Lorqu’un juge estime nécessaire de perquisitionner, par exemple dans l’affaire Karachi, au siège de la DGSE, la direction générale de la sécurité extérieure (le contre-espionnage français), il se heurte à une nouvelle difficulté : c’est l’endroit lui-même qui est classifié, et il doit à nouveau saisir la commission d’une demande de déclassification temporaire avant sa perquisition, ce qui obère sensiblement un possible effet de surprise. Le Conseil constitutionnel a jugé en revanche que "la classification d’un lieu a pour effet de soustraire une zone géographique définie aux pouvoirs d’investigations de l’autorité judiciaire", et que cette disposition était contraire à la Constitution.
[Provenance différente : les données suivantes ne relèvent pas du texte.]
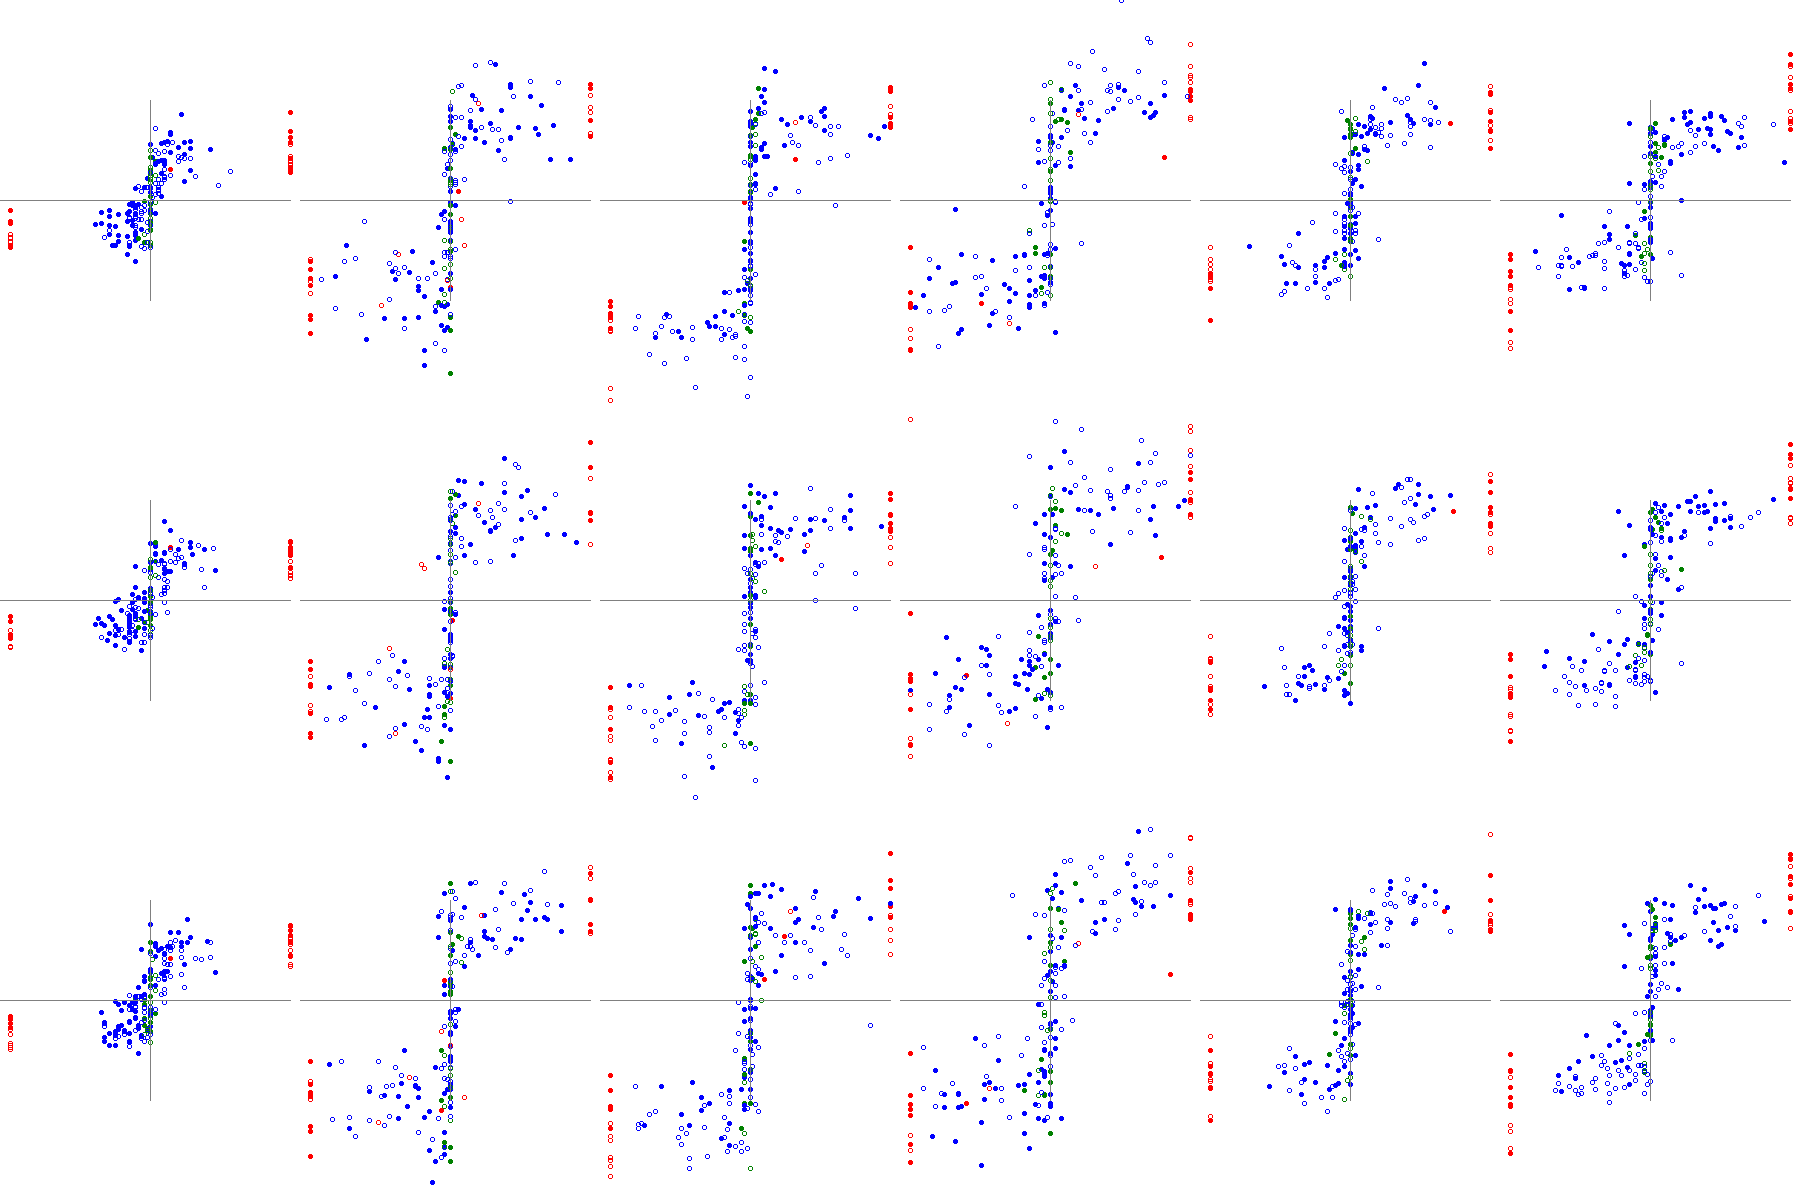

Le gouvernement a jusqu’au 1er décembre pour y mettre bon ordre.

"UN SIGNAL FORT"

Dans l’affaire Karachi, les juges Marc Trévidic ou Renaud van Ruymbeke pourront ainsi débarquer dans prévenir à la DGSE, le lieu ne sera plus classifié, mais tous les documents qu’ils saisiront resteront, eux, classés secret-défense, et c’est toujours la commission, et in fine le gouvernement, qui décidera s’ils peuvent y avoir accès.

" Ce que nous demandions, explique Me Patrice Spinosi, c’est qu’il y ait obligation d’un contrôle d’une autorité judiciaire, comme c’est le cas dans la plupart des grandes démocraties, et non pas seulement de l’administration. La décision du Conseil est un peu de la poudre aux yeux, elle ne remet absolument pas en cause la possibilité pour l’administration de lever ou non le secret-défense. Je suis persuadé que la Cour européenne des droits de l’homme aura une approche assez différente de celle du Conseil."

Me Olivier Morice, avocat et porte-parole des familles des victimes de l’attentat de Karachi, qui avait demandé aux juges d’instruction d’aller enquêter dans des lieux classifié, est plus nuancé. "Demain, les juges n’auront plus à demander l’autorisation d’aller perquistionner, c’est loin d’être négligeable, indique l’avocat. C’est un signal fort, et nous appelons de nos vœux une réflexion du législateur sur le secret-défense, il est clair qu’il faudra repenser le système. Le Conseil constitutionnel, compte tenu de sa composition, ne pouvait sans doute pas aller plus loin."